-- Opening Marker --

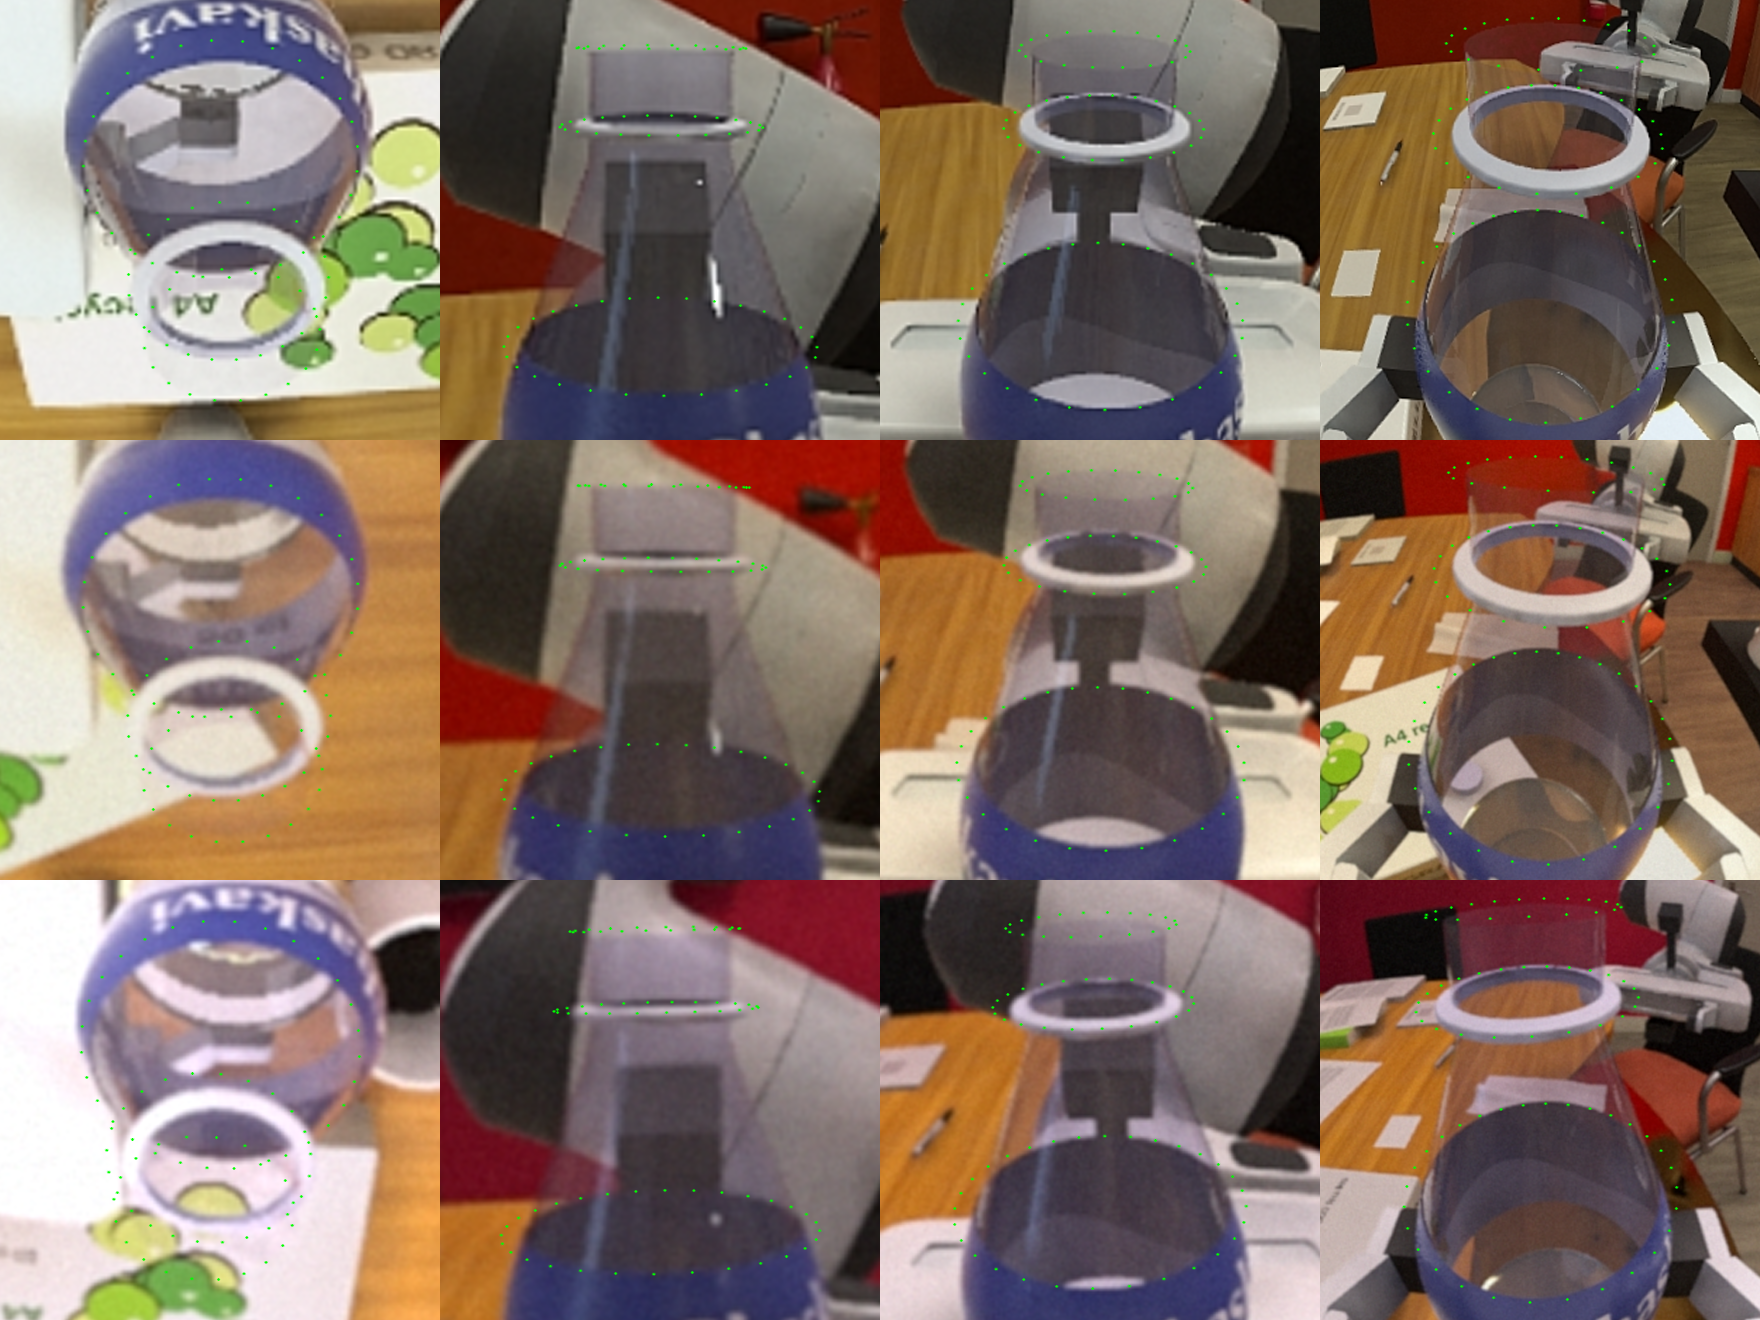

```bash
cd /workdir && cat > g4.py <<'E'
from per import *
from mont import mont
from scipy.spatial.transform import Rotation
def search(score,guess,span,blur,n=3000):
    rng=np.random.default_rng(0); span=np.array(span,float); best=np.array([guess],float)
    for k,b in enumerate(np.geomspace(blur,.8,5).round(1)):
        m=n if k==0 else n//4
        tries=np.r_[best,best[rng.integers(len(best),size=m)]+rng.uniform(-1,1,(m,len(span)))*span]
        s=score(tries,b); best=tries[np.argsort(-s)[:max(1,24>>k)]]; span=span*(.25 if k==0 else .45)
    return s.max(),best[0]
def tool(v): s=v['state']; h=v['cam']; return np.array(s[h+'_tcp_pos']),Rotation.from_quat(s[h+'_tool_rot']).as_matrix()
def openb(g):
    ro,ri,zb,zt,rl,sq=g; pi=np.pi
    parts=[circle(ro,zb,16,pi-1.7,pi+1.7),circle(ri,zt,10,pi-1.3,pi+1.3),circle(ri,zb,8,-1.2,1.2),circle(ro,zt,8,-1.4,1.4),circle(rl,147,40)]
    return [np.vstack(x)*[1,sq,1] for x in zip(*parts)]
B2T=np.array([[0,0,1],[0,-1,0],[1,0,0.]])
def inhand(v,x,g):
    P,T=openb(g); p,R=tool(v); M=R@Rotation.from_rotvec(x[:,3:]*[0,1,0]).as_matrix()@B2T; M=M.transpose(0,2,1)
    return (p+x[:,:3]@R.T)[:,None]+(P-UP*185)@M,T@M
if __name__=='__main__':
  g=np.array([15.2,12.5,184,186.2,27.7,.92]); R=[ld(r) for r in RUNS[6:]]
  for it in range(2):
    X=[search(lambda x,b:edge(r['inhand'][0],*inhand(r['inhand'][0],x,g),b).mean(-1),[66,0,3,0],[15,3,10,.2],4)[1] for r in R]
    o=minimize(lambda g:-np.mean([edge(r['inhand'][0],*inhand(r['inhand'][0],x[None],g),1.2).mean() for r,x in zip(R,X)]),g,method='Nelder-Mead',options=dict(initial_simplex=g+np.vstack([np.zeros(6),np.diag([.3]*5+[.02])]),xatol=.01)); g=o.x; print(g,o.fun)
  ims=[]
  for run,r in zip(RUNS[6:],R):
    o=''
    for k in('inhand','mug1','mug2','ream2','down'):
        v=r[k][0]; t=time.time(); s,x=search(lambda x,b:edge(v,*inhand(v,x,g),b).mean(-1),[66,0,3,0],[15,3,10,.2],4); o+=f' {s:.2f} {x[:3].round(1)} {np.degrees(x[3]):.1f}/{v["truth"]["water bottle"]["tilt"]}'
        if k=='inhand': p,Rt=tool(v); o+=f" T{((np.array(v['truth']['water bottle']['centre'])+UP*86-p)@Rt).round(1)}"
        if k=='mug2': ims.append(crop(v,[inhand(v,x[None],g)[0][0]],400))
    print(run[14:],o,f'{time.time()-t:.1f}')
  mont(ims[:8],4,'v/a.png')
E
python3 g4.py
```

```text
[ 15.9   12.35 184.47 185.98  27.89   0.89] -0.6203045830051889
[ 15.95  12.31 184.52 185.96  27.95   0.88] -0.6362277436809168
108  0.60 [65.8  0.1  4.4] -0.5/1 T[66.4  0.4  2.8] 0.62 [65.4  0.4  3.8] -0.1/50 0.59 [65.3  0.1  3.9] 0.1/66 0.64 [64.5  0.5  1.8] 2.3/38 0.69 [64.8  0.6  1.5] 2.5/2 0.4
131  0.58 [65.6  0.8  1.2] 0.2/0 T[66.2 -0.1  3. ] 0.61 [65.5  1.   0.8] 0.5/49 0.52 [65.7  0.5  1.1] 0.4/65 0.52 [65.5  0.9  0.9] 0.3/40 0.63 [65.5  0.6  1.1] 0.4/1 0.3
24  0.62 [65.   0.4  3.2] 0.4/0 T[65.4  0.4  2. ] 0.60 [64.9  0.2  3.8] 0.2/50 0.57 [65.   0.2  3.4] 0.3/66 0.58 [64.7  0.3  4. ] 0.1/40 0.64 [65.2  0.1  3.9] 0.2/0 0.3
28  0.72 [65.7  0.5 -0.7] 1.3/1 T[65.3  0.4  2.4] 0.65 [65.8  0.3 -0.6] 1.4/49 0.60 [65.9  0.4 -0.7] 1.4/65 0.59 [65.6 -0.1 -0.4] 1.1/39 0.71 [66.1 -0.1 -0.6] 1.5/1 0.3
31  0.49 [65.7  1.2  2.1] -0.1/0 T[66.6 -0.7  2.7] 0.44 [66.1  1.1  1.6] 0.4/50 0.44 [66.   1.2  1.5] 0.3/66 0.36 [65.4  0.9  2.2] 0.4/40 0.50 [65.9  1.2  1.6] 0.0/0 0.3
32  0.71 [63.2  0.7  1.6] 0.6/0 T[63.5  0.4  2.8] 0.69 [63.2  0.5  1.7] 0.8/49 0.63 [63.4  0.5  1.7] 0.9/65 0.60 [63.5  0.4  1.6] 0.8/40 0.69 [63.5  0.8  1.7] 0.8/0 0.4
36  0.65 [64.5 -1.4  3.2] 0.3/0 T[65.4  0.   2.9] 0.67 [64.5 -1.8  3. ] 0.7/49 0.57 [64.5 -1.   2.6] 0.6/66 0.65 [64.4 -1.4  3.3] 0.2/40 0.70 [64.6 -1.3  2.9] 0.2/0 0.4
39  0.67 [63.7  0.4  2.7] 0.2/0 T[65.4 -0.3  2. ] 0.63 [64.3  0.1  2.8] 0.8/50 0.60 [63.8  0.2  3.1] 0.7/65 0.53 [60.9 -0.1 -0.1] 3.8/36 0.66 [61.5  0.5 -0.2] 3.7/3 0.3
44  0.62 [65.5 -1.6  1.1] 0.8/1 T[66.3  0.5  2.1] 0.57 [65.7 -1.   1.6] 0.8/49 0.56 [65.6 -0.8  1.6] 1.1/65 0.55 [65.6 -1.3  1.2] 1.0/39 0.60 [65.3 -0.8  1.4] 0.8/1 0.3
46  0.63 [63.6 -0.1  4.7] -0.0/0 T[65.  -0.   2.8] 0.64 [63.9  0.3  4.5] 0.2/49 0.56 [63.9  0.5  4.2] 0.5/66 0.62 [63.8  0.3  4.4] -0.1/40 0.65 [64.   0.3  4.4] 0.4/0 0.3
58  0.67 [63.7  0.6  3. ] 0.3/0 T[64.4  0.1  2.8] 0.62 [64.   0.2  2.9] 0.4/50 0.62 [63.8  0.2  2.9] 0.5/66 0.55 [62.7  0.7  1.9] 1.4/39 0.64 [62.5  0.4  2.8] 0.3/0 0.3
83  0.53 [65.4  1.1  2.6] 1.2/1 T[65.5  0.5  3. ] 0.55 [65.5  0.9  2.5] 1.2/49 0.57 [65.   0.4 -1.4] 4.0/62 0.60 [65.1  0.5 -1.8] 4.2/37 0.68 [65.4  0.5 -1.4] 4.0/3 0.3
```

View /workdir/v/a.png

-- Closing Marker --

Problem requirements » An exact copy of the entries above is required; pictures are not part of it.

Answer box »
```bash
cd /workdir && cat > g4.py <<'E'
from per import *
from mont import mont
from scipy.spatial.transform import Rotation
def search(score,guess,span,blur,n=3000):
    rng=np.random.default_rng(0); span=np.array(span,float); best=np.array([guess],float)
    for k,b in enumerate(np.geomspace(blur,.8,5).round(1)):
        m=n if k==0 else n//4
        tries=np.r_[best,best[rng.integers(len(best),size=m)]+rng.uniform(-1,1,(m,len(span)))*span]
        s=score(tries,b); best=tries[np.argsort(-s)[:max(1,24>>k)]]; span=span*(.25 if k==0 else .45)
    return s.max(),best[0]
def tool(v): s=v['state']; h=v['cam']; return np.array(s[h+'_tcp_pos']),Rotation.from_quat(s[h+'_tool_rot']).as_matrix()
def openb(g):
    ro,ri,zb,zt,rl,sq=g; pi=np.pi
    parts=[circle(ro,zb,16,pi-1.7,pi+1.7),circle(ri,zt,10,pi-1.3,pi+1.3),circle(ri,zb,8,-1.2,1.2),circle(ro,zt,8,-1.4,1.4),circle(rl,147,40)]
    return [np.vstack(x)*[1,sq,1] for x in zip(*parts)]
B2T=np.array([[0,0,1],[0,-1,0],[1,0,0.]])
def inhand(v,x,g):
    P,T=openb(g); p,R=tool(v); M=R@Rotation.from_rotvec(x[:,3:]*[0,1,0]).as_matrix()@B2T; M=M.transpose(0,2,1)
    return (p+x[:,:3]@R.T)[:,None]+(P-UP*185)@M,T@M
if __name__=='__main__':
  g=np.array([15.2,12.5,184,186.2,27.7,.92]); R=[ld(r) for r in RUNS[6:]]
  for it in range(2):
    X=[search(lambda x,b:edge(r['inhand'][0],*inhand(r['inhand'][0],x,g),b).mean(-1),[66,0,3,0],[15,3,10,.2],4)[1] for r in R]
    o=minimize(lambda g:-np.mean([edge(r['inhand'][0],*inhand(r['inhand'][0],x[None],g),1.2).mean() for r,x in zip(R,X)]),g,method='Nelder-Mead',options=dict(initial_simplex=g+np.vstack([np.zeros(6),np.diag([.3]*5+[.02])]),xatol=.01)); g=o.x; print(g,o.fun)
  ims=[]
  for run,r in zip(RUNS[6:],R):
    o=''
    for k in('inhand','mug1','mug2','ream2','down'):
        v=r[k][0]; t=time.time(); s,x=search(lambda x,b:edge(v,*inhand(v,x,g),b).mean(-1),[66,0,3,0],[15,3,10,.2],4); o+=f' {s:.2f} {x[:3].round(1)} {np.degrees(x[3]):.1f}/{v["truth"]["water bottle"]["tilt"]}'
        if k=='inhand': p,Rt=tool(v); o+=f" T{((np.array(v['truth']['water bottle']['centre'])+UP*86-p)@Rt).round(1)}"
        if k=='mug2': ims.append(crop(v,[inhand(v,x[None],g)[0][0]],400))
    print(run[14:],o,f'{time.time()-t:.1f}')
  mont(ims[:8],4,'v/a.png')
E
python3 g4.py
```

```text
[ 15.9   12.35 184.47 185.98  27.89   0.89] -0.6203045830051889
[ 15.95  12.31 184.52 185.96  27.95   0.88] -0.6362277436809168
108  0.60 [65.8  0.1  4.4] -0.5/1 T[66.4  0.4  2.8] 0.62 [65.4  0.4  3.8] -0.1/50 0.59 [65.3  0.1  3.9] 0.1/66 0.64 [64.5  0.5  1.8] 2.3/38 0.69 [64.8  0.6  1.5] 2.5/2 0.4
131  0.58 [65.6  0.8  1.2] 0.2/0 T[66.2 -0.1  3. ] 0.61 [65.5  1.   0.8] 0.5/49 0.52 [65.7  0.5  1.1] 0.4/65 0.52 [65.5  0.9  0.9] 0.3/40 0.63 [65.5  0.6  1.1] 0.4/1 0.3
24  0.62 [65.   0.4  3.2] 0.4/0 T[65.4  0.4  2. ] 0.60 [64.9  0.2  3.8] 0.2/50 0.57 [65.   0.2  3.4] 0.3/66 0.58 [64.7  0.3  4. ] 0.1/40 0.64 [65.2  0.1  3.9] 0.2/0 0.3
28  0.72 [65.7  0.5 -0.7] 1.3/1 T[65.3  0.4  2.4] 0.65 [65.8  0.3 -0.6] 1.4/49 0.60 [65.9  0.4 -0.7] 1.4/65 0.59 [65.6 -0.1 -0.4] 1.1/39 0.71 [66.1 -0.1 -0.6] 1.5/1 0.3
31  0.49 [65.7  1.2  2.1] -0.1/0 T[66.6 -0.7  2.7] 0.44 [66.1  1.1  1.6] 0.4/50 0.44 [66.   1.2  1.5] 0.3/66 0.36 [65.4  0.9  2.2] 0.4/40 0.50 [65.9  1.2  1.6] 0.0/0 0.3
32  0.71 [63.2  0.7  1.6] 0.6/0 T[63.5  0.4  2.8] 0.69 [63.2  0.5  1.7] 0.8/49 0.63 [63.4  0.5  1.7] 0.9/65 0.60 [63.5  0.4  1.6] 0.8/40 0.69 [63.5  0.8  1.7] 0.8/0 0.4
36  0.65 [64.5 -1.4  3.2] 0.3/0 T[65.4  0.   2.9] 0.67 [64.5 -1.8  3. ] 0.7/49 0.57 [64.5 -1.   2.6] 0.6/66 0.65 [64.4 -1.4  3.3] 0.2/40 0.70 [64.6 -1.3  2.9] 0.2/0 0.4
39  0.67 [63.7  0.4  2.7] 0.2/0 T[65.4 -0.3  2. ] 0.63 [64.3  0.1  2.8] 0.8/50 0.60 [63.8  0.2  3.1] 0.7/65 0.53 [60.9 -0.1 -0.1] 3.8/36 0.66 [61.5  0.5 -0.2] 3.7/3 0.3
44  0.62 [65.5 -1.6  1.1] 0.8/1 T[66.3  0.5  2.1] 0.57 [65.7 -1.   1.6] 0.8/49 0.56 [65.6 -0.8  1.6] 1.1/65 0.55 [65.6 -1.3  1.2] 1.0/39 0.60 [65.3 -0.8  1.4] 0.8/1 0.3
46  0.63 [63.6 -0.1  4.7] -0.0/0 T[65.  -0.   2.8] 0.64 [63.9  0.3  4.5] 0.2/49 0.56 [63.9  0.5  4.2] 0.5/66 0.62 [63.8  0.3  4.4] -0.1/40 0.65 [64.   0.3  4.4] 0.4/0 0.3
58  0.67 [63.7  0.6  3. ] 0.3/0 T[64.4  0.1  2.8] 0.62 [64.   0.2  2.9] 0.4/50 0.62 [63.8  0.2  2.9] 0.5/66 0.55 [62.7  0.7  1.9] 1.4/39 0.64 [62.5  0.4  2.8] 0.3/0 0.3
83  0.53 [65.4  1.1  2.6] 1.2/1 T[65.5  0.5  3. ] 0.55 [65.5  0.9  2.5] 1.2/49 0.57 [65.   0.4 -1.4] 4.0/62 0.60 [65.1  0.5 -1.8] 4.2/37 0.68 [65.4  0.5 -1.4] 4.0/3 0.3
```

View /workdir/v/a.png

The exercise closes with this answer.